Padahal yang tetap hanyalah perubahan itu sendiri. Kalau menilik pernyataan Allah kepada manusia, sesungguhnya ada tingkatan pemahaman yang diberikan olehNya. Pertama, ketika Allah menyatakan diri kepada Abram, Dia hanya meminta Abram meninggalkan segala kepunyaannya dan pergi ke suatu tempat. Pada masa itulah, Allah tidak menyatakan diri tetapi memberikan gelar kepada Abram yaitu Abraham.
Kedua, saat Musa diminta menuntun bangsa Yahudi keluar dari Mesir, Allah baru menyatakan dirinya sebagai "Aku." Dan pada saat Kristus mengajar, Allah baru memberitahukan tentang nama dan kuasaNya. Selalu ada tingkatan pemahaman untuk memahami Allah. Ada evolusi pemikiran. Jadi, orang yang berpikiran semuanya sudah final (dalam hal agama) kemungkinan besar keliru.
Bahkan, setelah Kristus Yesus naik ke surga pun, Dia mengatakan akan adanya Roh Kudus yang akan membantu manusia untuk memahami Allah. Dan paling akhir Dia mengatakan akan datang kembali sebagai hakim. Artinya, sesuatu yang final tentang beragama baru akan diketok palu nanti pada saat kedatangan Kristus yang kedua kali. Begitulah kata Alkitab.
Lantas, bagaimana kita beragama saat ini? Tidak ada cara lain selain mengambil teladan dari tokoh-tokoh yang telah ditulis dalam kitab-kitab suci.
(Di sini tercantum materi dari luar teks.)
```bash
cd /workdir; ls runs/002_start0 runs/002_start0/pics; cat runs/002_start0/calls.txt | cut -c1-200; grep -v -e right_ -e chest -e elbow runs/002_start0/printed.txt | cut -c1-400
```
Sebab mereka telah lolos sebagai orang baik di dunia ini. Meskipun dikatakan Abraham pun belum sampai di sorga, tetapi kita semua tahu Abraham hidup sebagai orang yang diberkati. Dan lain-lain tokoh pun begitu seperti Ayub, Daniel, Lot, Yohanes Pembaptis, dan (bagi saya) Kristus Yesus sendiri.
Tentang agama-agama di luar keyakinan kita bagaimana? Kristus Yesus pernah mengisahkan tentang orang Samaria yang baik. Artinya selama orang-orang beragama lain di luar keyakinan pribadi berbuat baik terhadap sesama, untuk apa di"singgung." Mereka pasti mendapat balasan juga atas kebaikan mereka.
Sekali lagi, fanatisme justru mencerminkan hal yang di luar dari agama yang dianut sebab tak ada agama yang menyuruh pengamalnya untuk membunuh orang lain, bukan?